C.L. “BUTCH” OTTER, Governor of Idaho, in his official capacity; VIRGIL MOORE, Director of the Idaho Department of Fish and Game, in his official capacity; BRAD CORKILL, FRED TREVEY, BOB BAROWSKY, MARK DOERR, RANDY BUDGE, KENNY ANDERSON, and WILL NAILLON, members of the Idaho Fish and Game Commission, in their official capacities, Defendants.

          MEMORANDUM DECISION AND ORDER

          B. Lynn Winmill Chief U.S. District Court Judge.

         INTRODUCTION

         The Court has before it a second motion to reconsider based on new evidence. The motion is fully briefed and at issue. For the reasons expressed below, the Court will grant the motion to reconsider, and reverse its rulings on the cross-motions for summary judgment.

         ANALYSIS

         The plaintiffs - four environmental groups - sued officials of the State of Idaho, alleging that the State's trapping regulations fail to sufficiently protect the Canada Lynx, a species that is listed as threatened under the Endangered Species Act (ESA). Plaintiffs point out that trappers, licensed by the State, have captured four lynx in traps meant for other species. They urge the Court to impose specific regulatory changes on trapping in lynx habitat that would reduce the chance that lynx would be caught in traps intended to lure other species.

         Each side filed a motion for summary judgment. Plaintiffs sought to impose regulatory changes on trapping throughout the State, while the State argued that no changes were required. To resolve these motions, the Court reviewed the status of the lynx in each of the seven Regions defined by the Idaho Department of Fish and Game to determine if it was likely that lynx would be inadvertently trapped in those Regions.
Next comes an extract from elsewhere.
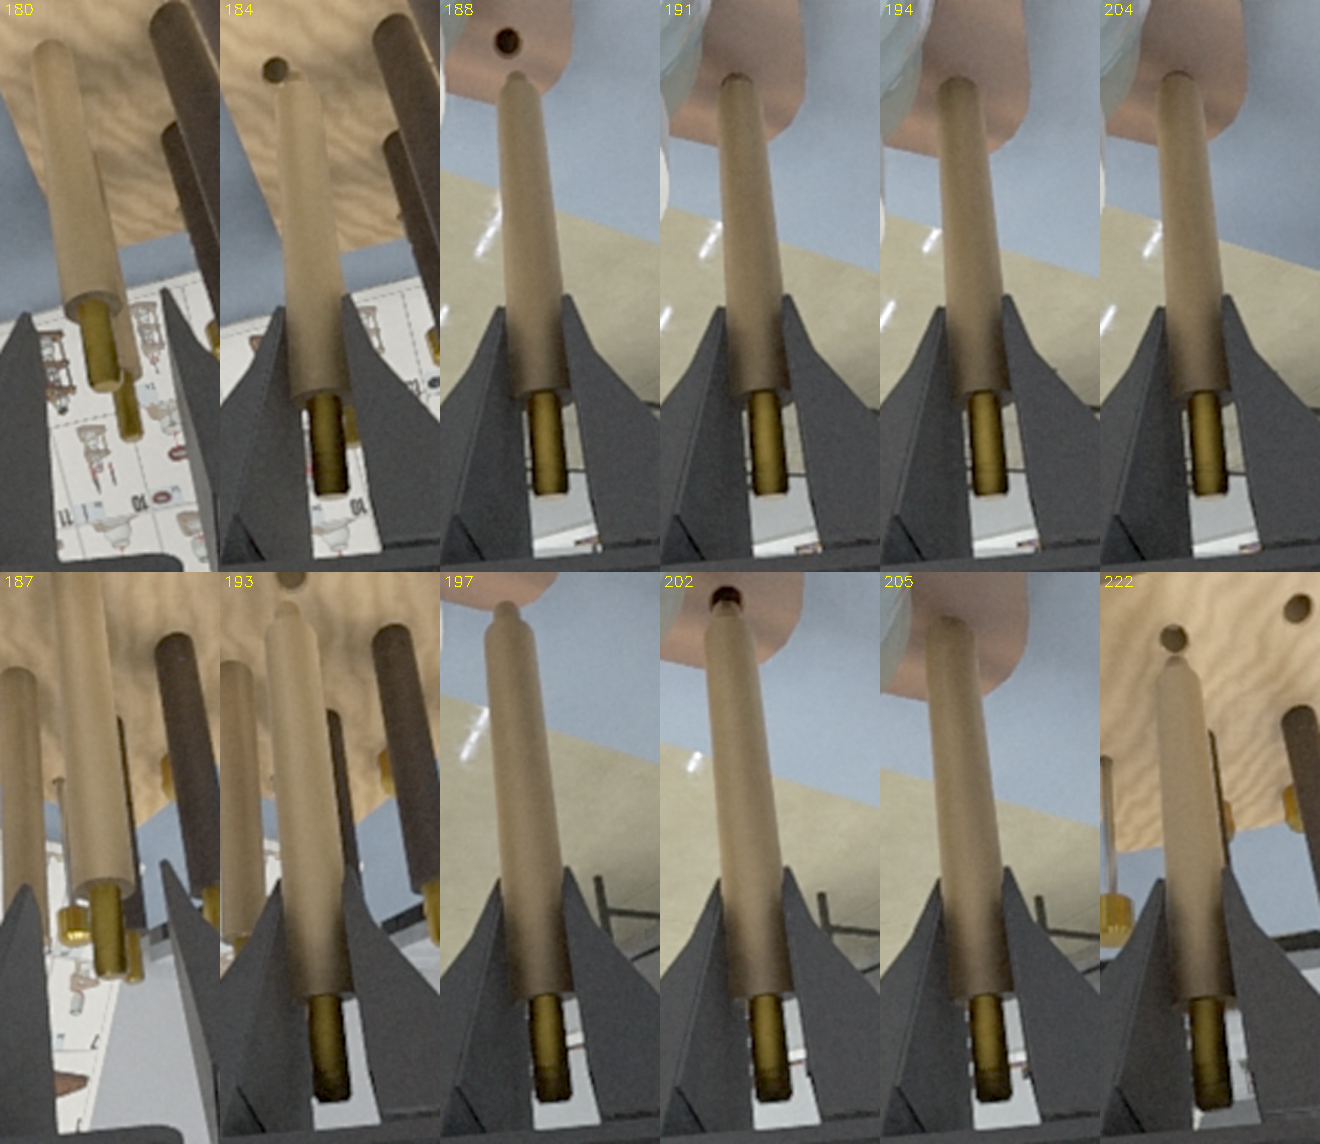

         In five of those Regions, the Court concluded that it was not likely that lynx would be inadvertently trapped in the future and denied plaintiffs' request for injunctive and declaratory relief. But in two of the Regions - the northern-most Regions - the Court did find it likely that lynx would be inadvertently trapped, and directed the parties to submit a proposed remedy to address this conclusion.

         The State responded by filing a motion to reconsider supported by a new Declaration of a key witness, Bridget Fahey, the Division Chief for Conservation and Classification for the Fish and Wildlife Service (FWS). Fahey had filed a Declaration in the first round of summary judgment motions stating that an FWS document known by its acronym as the “CITES ITS” allowed licensed trappers targeting bobcats to take a certain number of lynx in their traps without violating the ESA. It was not clear, however, whether Fahey was speaking officially for the FWS. Thus, the Court did not accord to her the deference that might otherwise be due to an agency official interpreting agency-issued materials.
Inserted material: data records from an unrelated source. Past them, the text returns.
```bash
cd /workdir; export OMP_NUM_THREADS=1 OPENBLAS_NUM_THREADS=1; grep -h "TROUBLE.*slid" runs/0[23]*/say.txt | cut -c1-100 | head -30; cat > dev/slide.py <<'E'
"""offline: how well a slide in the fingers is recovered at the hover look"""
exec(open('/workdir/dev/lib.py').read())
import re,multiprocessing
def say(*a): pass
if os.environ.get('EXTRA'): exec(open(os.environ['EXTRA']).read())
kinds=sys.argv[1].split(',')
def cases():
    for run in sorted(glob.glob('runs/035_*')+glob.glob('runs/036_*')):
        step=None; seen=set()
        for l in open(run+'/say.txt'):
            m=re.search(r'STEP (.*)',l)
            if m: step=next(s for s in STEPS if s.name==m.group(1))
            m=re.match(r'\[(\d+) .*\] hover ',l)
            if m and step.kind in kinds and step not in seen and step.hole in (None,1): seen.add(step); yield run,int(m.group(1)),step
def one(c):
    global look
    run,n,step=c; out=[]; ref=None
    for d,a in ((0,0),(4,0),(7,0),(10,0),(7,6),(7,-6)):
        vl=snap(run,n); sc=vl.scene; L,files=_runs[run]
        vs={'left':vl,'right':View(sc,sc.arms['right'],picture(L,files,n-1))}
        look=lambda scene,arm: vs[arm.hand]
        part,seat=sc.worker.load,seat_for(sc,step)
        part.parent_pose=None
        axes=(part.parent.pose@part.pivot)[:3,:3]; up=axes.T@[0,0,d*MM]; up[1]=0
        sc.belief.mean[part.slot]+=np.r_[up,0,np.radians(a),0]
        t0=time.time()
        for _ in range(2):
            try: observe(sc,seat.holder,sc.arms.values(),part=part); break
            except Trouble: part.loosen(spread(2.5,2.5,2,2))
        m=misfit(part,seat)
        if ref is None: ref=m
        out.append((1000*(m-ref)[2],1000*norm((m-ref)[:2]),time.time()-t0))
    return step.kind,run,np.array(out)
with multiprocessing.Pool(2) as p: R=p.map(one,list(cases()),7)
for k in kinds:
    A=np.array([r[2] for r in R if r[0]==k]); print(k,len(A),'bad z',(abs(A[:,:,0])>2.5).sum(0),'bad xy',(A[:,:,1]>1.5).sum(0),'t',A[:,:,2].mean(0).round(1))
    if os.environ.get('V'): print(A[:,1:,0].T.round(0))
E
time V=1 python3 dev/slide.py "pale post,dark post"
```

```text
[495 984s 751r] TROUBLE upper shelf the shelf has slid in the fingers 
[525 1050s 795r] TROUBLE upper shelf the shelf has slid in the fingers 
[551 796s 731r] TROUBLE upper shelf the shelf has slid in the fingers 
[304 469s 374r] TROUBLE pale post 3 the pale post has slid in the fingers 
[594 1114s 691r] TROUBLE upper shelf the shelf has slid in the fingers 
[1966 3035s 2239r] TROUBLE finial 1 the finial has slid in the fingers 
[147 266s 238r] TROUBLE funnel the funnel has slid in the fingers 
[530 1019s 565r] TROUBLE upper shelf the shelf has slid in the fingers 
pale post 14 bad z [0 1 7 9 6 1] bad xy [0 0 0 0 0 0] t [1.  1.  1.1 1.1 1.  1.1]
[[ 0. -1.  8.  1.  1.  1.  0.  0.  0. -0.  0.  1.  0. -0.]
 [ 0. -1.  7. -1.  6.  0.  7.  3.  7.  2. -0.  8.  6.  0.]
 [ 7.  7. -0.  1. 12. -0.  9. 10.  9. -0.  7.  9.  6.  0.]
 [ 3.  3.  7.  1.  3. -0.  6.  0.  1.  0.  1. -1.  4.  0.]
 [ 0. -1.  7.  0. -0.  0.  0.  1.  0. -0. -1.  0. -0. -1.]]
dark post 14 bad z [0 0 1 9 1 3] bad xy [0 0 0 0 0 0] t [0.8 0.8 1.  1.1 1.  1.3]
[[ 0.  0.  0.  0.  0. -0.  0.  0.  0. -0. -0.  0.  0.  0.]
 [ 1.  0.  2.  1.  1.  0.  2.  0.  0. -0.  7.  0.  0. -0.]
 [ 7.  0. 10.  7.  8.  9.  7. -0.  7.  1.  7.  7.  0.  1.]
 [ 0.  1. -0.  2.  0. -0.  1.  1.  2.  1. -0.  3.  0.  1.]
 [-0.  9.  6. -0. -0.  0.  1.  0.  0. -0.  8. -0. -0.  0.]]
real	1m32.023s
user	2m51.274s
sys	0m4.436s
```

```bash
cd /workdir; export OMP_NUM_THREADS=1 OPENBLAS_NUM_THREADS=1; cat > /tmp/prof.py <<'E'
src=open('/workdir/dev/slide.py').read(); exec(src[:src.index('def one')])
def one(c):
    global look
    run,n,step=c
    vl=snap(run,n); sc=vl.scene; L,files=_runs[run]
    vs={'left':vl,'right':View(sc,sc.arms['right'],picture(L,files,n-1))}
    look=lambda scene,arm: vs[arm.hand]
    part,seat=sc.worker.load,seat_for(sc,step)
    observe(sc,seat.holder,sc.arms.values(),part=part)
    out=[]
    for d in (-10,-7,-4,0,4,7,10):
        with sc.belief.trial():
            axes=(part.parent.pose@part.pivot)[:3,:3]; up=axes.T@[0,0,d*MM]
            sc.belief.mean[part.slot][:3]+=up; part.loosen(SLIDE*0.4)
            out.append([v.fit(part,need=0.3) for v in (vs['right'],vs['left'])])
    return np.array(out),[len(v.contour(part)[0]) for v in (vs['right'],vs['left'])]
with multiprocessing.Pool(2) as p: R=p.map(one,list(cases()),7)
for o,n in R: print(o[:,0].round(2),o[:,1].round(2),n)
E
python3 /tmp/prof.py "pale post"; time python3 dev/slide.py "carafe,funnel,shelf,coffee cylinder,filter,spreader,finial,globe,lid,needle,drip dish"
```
         That ambiguity is clarified in Fahey's new Declaration: She describes in detail the official authorization she received from the FWS to testify in this case. See Fahey Declaration (Dkt. No. 105-2). It is now clear that Fahey's testimony is the official position of the FWS.

         Plaintiffs responded by complaining that they had not been able to take discovery regarding Fahey's opinions. The Court granted plaintiffs an opportunity to take discovery, and denied the State's motion to reconsider without prejudice to the rights of the State to refile the motion upon completion of that discovery.

         The parties have now completed that discovery and the State refiled its motion for reconsideration. To resolve this motion, the Court will not repeat its extensive discussion contained in two prior decisions but will incorporate them by reference. See Memorandum Decisions (Dkt. Nos. 103 & 116).

         ANALYSIS

         Bridget Fahey Testimony

         Bridget Fahey is the Division Chief for Conservation and Classification in the Headquarters Office of the Fish and Wildlife Service (FWS). In her new submission, she testifies that her interpretation of the CITES ITS was authorized by the Department of Interior and made “in her official capacity pursuant to 43 CFR § 2.280 et seq.” See Fahey Declaration (Dkt. No. 120-2) at ¶ 4. This establishes Fahey's authority to speak on behalf of the FWS. The agency interprets the CITES ITS to exempt from the ESA the “take of Canada lynx that are incidentally taken during state-licensed trapping targeting bobcats in Idaho.” Id. at ¶ 7. This exemption includes lynx that are captured and released unharmed. See Fahey Deposition (Dkt. No. 126-3) at pp. 78-79. While there are ...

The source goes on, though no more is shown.